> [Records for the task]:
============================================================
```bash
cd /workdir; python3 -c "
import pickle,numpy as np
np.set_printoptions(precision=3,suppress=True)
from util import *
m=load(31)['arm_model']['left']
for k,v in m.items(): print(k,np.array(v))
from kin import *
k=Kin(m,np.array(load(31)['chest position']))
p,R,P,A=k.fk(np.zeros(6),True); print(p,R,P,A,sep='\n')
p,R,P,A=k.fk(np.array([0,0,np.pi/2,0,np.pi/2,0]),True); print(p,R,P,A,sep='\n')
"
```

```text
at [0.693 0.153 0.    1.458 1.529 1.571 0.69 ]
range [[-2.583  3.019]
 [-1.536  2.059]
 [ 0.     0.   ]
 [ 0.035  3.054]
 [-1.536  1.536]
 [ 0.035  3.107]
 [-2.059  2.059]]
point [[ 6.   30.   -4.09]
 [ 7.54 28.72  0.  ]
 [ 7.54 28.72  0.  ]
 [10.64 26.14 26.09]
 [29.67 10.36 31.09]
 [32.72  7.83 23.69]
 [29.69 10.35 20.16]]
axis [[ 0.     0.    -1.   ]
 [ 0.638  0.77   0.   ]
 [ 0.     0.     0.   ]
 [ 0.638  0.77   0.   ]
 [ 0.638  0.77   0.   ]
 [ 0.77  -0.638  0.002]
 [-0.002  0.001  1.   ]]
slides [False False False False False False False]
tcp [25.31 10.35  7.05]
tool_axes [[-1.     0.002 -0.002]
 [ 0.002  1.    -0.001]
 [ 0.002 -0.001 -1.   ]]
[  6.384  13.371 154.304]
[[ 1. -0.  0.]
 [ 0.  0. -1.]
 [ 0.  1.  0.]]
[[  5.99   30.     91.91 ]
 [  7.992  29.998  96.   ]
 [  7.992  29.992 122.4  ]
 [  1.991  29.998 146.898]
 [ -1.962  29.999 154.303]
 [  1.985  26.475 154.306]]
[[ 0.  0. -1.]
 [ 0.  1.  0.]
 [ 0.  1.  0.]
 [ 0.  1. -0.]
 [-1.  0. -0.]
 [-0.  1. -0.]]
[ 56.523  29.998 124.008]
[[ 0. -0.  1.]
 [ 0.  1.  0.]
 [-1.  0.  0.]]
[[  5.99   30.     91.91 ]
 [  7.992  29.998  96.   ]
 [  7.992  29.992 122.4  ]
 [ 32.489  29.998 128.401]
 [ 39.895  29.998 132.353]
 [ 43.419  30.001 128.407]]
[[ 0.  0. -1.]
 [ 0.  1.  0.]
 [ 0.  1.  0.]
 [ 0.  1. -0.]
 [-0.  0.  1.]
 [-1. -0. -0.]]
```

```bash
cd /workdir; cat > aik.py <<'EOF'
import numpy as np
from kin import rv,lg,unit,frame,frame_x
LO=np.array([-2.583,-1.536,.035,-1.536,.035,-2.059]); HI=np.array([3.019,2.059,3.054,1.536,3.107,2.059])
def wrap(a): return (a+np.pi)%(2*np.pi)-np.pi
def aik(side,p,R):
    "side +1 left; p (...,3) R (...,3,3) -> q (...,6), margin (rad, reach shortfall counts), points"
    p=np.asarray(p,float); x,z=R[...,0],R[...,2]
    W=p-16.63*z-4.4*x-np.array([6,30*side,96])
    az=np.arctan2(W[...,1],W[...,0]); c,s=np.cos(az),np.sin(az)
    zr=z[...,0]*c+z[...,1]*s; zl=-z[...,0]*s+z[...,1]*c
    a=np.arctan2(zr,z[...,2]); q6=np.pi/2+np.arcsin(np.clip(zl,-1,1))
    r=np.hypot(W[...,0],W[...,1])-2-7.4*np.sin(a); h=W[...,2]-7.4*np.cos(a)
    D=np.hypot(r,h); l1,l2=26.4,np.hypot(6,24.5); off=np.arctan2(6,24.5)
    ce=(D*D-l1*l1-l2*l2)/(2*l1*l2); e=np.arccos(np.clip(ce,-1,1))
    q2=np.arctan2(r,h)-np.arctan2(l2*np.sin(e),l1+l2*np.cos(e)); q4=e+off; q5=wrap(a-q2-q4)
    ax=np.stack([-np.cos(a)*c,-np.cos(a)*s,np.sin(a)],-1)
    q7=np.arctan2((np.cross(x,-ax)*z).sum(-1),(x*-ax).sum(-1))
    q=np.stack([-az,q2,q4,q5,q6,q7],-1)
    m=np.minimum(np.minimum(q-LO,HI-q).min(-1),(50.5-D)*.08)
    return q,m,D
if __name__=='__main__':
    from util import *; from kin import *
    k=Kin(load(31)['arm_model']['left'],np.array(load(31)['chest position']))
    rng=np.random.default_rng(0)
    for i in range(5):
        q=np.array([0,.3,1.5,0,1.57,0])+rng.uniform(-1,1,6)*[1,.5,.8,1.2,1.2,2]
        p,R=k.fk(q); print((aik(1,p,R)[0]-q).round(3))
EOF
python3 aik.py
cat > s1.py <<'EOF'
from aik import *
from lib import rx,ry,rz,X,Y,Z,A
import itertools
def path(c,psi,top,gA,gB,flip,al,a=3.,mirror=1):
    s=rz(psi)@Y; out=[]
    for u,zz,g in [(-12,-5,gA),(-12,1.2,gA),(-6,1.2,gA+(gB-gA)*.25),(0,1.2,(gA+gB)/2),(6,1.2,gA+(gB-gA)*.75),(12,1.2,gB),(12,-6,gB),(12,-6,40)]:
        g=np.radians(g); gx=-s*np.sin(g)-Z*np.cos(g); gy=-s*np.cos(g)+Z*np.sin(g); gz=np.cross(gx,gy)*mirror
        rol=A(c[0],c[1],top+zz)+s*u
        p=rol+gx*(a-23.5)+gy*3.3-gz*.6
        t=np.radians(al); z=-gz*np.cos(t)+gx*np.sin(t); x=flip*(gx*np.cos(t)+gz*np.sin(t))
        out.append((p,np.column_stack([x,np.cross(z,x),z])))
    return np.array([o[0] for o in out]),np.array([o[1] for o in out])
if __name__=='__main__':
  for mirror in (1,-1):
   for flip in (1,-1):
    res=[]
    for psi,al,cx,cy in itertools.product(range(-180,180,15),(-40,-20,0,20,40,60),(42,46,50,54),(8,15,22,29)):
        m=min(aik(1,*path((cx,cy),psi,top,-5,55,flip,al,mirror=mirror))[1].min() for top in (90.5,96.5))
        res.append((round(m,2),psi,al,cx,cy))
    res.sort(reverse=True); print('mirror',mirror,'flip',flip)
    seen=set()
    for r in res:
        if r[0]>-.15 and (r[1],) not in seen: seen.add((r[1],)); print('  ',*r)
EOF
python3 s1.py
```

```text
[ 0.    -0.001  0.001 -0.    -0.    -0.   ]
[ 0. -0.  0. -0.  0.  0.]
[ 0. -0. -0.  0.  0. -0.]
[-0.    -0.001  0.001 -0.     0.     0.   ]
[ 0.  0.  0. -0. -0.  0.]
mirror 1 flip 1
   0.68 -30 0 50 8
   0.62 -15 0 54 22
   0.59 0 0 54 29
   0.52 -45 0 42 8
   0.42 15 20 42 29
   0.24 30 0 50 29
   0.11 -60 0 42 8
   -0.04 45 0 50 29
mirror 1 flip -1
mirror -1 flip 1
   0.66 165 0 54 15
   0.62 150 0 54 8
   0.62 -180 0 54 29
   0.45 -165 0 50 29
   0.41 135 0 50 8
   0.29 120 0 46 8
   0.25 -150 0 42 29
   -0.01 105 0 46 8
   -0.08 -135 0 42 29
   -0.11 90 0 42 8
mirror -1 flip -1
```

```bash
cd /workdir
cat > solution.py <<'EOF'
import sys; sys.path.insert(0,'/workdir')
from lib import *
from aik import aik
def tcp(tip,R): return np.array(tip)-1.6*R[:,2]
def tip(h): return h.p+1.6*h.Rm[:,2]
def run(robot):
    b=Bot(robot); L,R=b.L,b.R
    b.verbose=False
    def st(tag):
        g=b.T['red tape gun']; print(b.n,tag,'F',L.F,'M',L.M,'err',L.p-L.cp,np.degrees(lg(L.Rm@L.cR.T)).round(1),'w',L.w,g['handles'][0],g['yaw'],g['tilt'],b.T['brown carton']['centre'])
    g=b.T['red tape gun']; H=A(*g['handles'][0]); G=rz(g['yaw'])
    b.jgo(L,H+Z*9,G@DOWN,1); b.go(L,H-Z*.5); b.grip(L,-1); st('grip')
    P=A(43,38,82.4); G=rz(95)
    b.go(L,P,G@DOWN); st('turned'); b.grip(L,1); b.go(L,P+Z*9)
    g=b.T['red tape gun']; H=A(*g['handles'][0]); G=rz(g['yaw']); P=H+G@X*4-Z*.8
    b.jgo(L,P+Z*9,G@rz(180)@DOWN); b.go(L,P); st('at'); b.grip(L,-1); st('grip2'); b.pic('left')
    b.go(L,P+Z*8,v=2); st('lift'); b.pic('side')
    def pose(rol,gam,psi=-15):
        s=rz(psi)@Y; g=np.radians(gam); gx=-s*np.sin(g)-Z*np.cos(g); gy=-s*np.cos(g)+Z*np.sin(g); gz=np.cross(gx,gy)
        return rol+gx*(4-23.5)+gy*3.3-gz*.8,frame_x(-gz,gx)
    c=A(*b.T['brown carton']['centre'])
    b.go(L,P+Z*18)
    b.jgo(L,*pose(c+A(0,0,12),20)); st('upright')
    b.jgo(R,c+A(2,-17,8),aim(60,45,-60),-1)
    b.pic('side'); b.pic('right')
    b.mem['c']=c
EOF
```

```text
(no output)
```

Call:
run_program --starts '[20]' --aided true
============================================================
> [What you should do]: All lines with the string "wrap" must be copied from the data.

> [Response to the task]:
def wrap(a): return (a+np.pi)%(2*np.pi)-np.pi
    q2=np.arctan2(r,h)-np.arctan2(l2*np.sin(e),l1+l2*np.cos(e)); q4=e+off; q5=wrap(a-q2-q4)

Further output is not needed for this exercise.